Simplement il y a deux questions que nous serions coupables de ne pas traiter et qui doivent être posées devant nous comme les questions majeures de notre agenda. La première de ces questions est celle-ci : comment se fait-il que nous ne réussissions pas à apprendre à lire à tous les jeunes Français ? Comment se fait-il que nous ayons 15%, un sur 6 de nos enfants, qui ne réussit pas à apprendre à lire avant d'entrer en sixième et qui ne rattrapera jamais ce retard ? Vous vérifierez que les enfants qui n'apprennent pas à lire et les enfants qui déstabilisent les collèges sont les mêmes. Je crois qu'il faut que nous prenions sur ce sujet le taureau par les cornes. Il faut que nous disions que ça ne peut pas durer comme ça, qu'on ne peut plus se mentir à soi-même, parce que ce mensonge à de telles conséquences qu'il faut y mettre un terme.
La première mesure de générosité sur ce sujet, c'est la rigueur. Je propose que l'on ne puisse plus entrer en sixième en France au collège sans savoir ni lire ni écrire parfaitement. Si vous exigez avant d'entrer en sixième la vérification de la compétence en lecture et en écriture, cela signifie que vous êtes en même temps capable de concentrer tous les moyens de l'éducation nationale, et peu importe le prix que cela coûte, sur les enfants qui ne savent pas lire et à qui il faut l'apprendre à tout prix. Sur cette affaire là il n'y a pas de question de coût, c'est le meilleur investissement possible pour la nation. Cela veut dire aussi que si vous êtes décidé à faire cet effort, il faut le faire le plus tôt possible. Parce que ceux qui ne savent pas lire à 10 ans, à 11 ans, à 12 ans, on sait très bien depuis qu'ils ont six ou sept ans les difficultés qu'ils traînent. Je sais tous les efforts qui sont faits par l'éducation nationale. S'ils ne suffisent pas, sur ce sujet, il faut en ajouter.

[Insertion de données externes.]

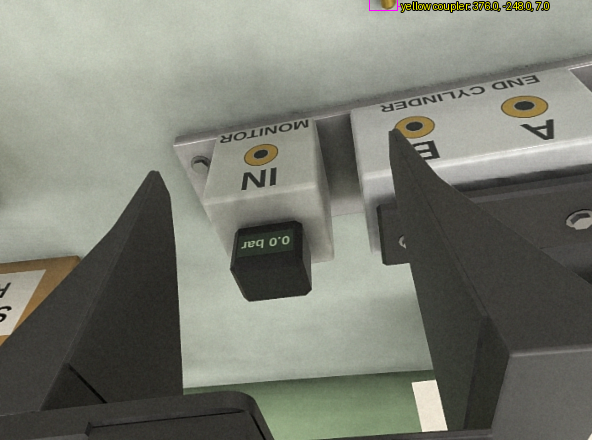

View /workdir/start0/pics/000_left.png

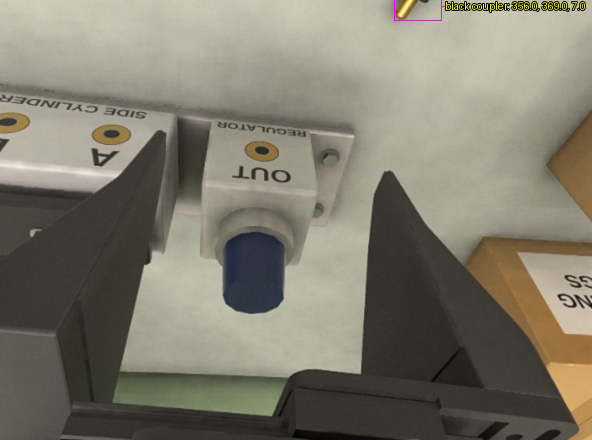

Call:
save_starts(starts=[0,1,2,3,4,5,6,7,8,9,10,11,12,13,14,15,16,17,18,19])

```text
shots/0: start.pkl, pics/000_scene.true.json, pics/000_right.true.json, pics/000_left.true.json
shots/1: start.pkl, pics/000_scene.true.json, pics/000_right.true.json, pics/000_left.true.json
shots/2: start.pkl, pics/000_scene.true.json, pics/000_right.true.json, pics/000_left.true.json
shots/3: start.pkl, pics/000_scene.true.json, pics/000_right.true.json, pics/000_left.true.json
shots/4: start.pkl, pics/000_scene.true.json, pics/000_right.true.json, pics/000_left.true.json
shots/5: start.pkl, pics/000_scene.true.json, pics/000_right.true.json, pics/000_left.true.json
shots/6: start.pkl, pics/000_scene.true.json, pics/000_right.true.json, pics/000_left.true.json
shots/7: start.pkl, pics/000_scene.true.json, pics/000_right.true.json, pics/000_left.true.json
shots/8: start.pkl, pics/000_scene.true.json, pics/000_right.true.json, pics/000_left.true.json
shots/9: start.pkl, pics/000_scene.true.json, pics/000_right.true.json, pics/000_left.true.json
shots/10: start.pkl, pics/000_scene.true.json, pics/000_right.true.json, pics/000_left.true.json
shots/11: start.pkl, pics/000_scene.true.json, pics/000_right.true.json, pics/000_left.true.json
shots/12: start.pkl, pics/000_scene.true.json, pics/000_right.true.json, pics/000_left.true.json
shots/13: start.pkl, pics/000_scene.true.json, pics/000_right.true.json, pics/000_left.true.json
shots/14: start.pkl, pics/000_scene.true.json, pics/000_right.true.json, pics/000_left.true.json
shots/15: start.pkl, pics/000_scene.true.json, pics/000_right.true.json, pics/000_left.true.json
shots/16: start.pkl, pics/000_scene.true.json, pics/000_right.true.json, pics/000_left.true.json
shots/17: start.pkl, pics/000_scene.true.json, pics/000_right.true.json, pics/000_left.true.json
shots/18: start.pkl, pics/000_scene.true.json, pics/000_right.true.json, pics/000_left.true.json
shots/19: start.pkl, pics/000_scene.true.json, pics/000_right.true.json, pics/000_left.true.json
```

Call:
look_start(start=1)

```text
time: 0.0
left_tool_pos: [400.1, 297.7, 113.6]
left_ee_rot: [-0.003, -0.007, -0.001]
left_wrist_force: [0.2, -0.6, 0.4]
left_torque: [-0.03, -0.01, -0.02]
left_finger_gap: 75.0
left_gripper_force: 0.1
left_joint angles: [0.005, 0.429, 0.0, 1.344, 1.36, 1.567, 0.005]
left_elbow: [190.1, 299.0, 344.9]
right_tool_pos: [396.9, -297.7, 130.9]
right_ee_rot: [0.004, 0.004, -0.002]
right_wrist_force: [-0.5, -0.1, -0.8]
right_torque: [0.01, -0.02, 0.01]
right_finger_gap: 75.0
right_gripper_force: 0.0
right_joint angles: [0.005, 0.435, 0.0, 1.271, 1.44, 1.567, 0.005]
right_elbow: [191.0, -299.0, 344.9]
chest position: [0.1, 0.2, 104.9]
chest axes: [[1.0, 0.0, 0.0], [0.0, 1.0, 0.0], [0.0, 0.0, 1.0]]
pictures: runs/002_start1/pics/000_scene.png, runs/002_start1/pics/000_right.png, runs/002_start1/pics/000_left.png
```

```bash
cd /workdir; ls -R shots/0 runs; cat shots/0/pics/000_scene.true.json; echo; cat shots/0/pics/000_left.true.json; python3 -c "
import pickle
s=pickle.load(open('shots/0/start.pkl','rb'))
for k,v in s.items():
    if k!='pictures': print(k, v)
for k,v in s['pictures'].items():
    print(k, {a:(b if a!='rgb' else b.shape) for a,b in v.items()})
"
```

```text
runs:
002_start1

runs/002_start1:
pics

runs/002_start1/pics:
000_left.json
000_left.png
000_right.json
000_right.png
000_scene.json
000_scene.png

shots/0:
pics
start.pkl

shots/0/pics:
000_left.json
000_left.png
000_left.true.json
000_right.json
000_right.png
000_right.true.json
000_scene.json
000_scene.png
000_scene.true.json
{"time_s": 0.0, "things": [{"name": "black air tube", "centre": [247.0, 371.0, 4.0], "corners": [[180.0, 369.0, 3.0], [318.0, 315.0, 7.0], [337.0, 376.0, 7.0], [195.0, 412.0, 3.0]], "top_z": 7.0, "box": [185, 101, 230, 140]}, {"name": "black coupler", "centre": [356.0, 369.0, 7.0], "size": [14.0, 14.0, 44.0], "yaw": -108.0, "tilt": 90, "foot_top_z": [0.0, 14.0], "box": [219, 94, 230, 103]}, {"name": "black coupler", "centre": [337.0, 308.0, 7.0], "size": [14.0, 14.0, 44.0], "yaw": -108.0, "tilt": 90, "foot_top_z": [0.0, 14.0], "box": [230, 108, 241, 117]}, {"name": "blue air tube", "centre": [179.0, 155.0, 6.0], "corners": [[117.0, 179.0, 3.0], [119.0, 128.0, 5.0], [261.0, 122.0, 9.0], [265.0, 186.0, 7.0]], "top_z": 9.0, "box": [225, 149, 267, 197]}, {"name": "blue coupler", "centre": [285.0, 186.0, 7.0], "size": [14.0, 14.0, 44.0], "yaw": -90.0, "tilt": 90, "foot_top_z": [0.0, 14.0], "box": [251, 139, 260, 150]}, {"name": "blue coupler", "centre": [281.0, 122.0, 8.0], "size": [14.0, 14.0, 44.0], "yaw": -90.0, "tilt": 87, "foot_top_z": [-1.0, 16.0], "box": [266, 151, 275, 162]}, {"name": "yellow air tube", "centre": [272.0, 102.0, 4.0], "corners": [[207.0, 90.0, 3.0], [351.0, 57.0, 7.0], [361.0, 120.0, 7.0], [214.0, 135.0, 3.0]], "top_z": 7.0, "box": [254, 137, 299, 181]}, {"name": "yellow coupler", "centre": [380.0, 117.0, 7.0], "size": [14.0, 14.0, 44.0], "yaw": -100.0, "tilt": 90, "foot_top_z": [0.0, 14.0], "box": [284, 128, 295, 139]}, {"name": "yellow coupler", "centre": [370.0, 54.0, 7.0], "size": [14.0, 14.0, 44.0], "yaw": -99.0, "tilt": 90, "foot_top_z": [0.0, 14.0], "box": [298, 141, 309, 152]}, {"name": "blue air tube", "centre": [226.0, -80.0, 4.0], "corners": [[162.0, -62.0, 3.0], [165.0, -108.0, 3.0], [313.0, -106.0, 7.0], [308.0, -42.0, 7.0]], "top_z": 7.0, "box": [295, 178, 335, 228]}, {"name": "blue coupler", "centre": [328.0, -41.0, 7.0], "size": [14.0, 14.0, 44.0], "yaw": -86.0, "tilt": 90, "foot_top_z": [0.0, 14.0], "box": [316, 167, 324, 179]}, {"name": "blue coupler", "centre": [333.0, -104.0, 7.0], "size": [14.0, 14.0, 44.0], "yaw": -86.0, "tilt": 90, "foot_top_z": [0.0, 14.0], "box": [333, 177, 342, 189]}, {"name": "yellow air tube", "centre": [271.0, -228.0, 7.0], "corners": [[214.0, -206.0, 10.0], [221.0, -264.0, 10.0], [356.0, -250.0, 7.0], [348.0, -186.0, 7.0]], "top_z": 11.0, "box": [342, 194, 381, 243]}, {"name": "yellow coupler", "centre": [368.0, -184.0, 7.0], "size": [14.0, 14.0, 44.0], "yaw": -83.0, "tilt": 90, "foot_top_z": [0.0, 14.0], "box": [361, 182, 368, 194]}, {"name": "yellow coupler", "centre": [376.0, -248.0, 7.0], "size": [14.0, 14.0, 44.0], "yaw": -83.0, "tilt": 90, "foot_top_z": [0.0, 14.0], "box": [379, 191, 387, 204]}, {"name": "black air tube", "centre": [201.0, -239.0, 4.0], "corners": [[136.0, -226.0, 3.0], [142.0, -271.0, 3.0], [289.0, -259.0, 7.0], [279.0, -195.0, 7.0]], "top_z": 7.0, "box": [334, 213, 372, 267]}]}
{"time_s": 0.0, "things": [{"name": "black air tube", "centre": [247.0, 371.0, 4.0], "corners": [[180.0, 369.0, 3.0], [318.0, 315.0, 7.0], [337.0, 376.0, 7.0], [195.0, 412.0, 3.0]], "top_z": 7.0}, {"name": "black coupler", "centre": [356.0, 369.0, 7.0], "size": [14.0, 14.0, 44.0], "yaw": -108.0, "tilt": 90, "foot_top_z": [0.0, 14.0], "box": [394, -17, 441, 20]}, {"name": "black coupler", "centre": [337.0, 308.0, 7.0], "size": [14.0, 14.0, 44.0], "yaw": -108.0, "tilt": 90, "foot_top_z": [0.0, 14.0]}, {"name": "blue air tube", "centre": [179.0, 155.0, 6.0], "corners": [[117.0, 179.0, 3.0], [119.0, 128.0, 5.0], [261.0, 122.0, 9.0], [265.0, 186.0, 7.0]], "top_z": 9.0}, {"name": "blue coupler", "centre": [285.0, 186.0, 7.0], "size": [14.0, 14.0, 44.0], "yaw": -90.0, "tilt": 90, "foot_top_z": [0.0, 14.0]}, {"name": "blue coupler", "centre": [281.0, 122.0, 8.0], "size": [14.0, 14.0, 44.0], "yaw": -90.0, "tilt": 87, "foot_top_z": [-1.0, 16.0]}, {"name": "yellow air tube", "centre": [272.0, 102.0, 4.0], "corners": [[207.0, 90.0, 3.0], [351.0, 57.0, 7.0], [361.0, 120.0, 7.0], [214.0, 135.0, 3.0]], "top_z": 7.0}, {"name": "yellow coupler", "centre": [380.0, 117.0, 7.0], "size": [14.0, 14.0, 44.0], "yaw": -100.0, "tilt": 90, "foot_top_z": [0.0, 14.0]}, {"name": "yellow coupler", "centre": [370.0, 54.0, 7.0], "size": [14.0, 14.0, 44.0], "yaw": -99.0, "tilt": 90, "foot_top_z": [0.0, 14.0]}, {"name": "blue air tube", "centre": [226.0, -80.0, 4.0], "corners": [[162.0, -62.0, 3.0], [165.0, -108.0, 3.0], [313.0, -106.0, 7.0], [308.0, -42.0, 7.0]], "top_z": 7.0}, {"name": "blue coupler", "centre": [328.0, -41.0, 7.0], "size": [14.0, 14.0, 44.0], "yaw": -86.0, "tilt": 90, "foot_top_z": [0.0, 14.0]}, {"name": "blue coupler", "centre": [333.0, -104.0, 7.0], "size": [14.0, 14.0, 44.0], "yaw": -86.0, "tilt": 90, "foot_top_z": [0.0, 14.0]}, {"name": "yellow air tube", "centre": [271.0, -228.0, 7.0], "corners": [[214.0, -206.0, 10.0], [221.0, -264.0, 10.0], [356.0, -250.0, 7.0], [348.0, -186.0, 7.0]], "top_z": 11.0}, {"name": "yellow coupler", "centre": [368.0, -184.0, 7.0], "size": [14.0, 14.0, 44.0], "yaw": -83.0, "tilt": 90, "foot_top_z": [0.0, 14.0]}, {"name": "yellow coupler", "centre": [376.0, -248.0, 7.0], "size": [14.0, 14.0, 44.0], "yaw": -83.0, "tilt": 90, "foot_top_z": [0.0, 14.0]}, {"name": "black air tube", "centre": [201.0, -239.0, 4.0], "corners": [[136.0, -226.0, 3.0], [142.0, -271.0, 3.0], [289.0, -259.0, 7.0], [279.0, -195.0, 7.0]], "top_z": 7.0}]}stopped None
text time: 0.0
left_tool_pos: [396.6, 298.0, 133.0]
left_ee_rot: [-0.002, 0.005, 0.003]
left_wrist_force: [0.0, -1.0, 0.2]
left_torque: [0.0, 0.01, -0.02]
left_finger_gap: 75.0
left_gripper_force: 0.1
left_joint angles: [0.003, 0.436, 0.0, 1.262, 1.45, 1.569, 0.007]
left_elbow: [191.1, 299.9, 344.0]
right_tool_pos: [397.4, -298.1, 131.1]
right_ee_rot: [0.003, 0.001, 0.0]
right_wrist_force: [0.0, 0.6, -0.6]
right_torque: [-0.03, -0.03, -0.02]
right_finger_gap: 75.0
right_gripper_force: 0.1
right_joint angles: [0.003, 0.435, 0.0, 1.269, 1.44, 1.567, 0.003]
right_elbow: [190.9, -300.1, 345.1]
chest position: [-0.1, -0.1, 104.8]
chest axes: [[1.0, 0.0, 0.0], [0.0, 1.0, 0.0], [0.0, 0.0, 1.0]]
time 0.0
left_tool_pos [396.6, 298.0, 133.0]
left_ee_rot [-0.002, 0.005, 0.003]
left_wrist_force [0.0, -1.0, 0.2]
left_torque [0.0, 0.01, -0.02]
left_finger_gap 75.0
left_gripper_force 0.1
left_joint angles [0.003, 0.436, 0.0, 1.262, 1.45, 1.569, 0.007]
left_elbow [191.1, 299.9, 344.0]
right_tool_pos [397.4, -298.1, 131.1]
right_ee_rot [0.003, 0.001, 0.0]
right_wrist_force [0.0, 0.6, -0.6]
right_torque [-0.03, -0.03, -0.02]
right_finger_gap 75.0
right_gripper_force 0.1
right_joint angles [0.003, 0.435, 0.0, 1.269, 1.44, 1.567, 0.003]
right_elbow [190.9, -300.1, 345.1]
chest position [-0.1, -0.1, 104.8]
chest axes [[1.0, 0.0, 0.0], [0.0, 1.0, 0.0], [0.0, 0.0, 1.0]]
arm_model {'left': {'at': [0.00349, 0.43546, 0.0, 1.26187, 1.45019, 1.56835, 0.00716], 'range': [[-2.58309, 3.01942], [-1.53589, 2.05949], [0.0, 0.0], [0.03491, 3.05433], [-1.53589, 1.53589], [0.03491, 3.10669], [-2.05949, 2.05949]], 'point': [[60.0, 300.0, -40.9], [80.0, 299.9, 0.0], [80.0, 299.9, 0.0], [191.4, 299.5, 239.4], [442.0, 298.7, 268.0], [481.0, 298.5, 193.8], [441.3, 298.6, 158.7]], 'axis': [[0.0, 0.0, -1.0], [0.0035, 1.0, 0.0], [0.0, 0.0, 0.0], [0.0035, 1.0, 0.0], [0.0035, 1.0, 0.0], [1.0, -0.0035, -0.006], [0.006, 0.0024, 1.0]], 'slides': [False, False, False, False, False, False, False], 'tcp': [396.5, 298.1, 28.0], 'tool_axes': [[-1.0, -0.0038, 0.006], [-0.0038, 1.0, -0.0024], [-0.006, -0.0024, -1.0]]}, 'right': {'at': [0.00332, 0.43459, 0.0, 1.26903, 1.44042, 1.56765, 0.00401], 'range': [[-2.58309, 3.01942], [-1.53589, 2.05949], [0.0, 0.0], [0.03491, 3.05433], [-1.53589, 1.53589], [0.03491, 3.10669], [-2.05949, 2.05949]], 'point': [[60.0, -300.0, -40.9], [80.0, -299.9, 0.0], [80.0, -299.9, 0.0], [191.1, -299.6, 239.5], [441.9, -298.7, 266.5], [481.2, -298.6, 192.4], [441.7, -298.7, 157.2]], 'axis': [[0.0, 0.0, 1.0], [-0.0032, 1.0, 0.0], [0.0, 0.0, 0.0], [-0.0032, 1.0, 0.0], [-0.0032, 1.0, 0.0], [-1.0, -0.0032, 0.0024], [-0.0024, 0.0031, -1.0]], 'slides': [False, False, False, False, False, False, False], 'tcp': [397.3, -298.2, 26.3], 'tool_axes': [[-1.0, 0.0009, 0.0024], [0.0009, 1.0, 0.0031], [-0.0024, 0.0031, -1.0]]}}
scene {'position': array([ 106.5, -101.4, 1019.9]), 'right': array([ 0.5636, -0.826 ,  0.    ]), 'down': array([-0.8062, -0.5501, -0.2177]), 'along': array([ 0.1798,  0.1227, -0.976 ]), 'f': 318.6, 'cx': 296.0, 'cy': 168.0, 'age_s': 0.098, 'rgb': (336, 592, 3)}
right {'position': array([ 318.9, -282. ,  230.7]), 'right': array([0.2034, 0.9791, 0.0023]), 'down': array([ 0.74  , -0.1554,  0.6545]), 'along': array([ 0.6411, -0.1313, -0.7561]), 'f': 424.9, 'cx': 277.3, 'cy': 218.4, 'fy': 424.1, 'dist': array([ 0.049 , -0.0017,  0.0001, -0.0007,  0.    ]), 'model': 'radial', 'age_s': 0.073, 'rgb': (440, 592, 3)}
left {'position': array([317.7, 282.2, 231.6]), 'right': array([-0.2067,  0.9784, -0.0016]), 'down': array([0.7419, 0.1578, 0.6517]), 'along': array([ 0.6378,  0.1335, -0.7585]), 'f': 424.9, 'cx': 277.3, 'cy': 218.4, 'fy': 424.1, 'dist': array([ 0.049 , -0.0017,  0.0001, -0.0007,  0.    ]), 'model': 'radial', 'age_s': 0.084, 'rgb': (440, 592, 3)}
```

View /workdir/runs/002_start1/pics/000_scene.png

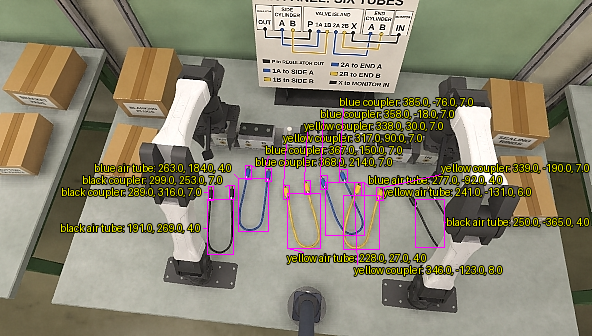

La deuxième question qui doit être sur notre agenda est aussi simple : comment ramener la paix dans les collèges. Comment faire en sorte que le respect règne dans les collèges. Comment assurer que plus jamais un enfant ne pourra cracher dans le dos d'un professeur et comment assurer que plus jamais un professeur n'aura peur devant sa classe.
J'ai dit autrefois dans un livre ancien qu'il y en avait marre qu'il faille être à la fois être tarzan et Socrate pour être professeur dans les collèges et dans les lycées en France. Si nous voulons que le respect soit garanti dans les collèges il faut être capable de prononcer l'exclusion des enfants qui manquent à ce respect élémentaire. Si vous n'êtes pas capable de faire cela, tout le reste n'est que paroles verbales. Et si vous voulez être justes et honnêtes avant d'être capable de dire à un enfant " tu as manqué à notre règle et tu vas être sanctionné pour cela ", il faut avoir construit les nouveaux établissements, j'avais appelé cela les collèges hors les murs, qui seront encadrés non seulement par des enseignants mais par des éducateurs, des éducateurs solides, qui se donneront comme règle de transmettre aux enfants non seulement les connaissances mais également les repères dont on a besoin pour vivre.
S'il y a des efforts à consentir, s'il y a de l'argent à mobiliser, s'il y a des postes à créer c'est sur les collèges hors les murs qu'il convient de les créer !
Vous voyez ce que je plaide devant vous en matière de lecture comme en matière de collèges : les moyens les plus importants, les moyens les plus généreux pour les plus faibles et pour ceux qui vont le plus mal, mais en échange, le retour à des principes de compétence, à des principes de respect sans lesquels nous ne répondrons pas aux problèmes concrets de tous les jours qui se posent pour notre éducation nationale.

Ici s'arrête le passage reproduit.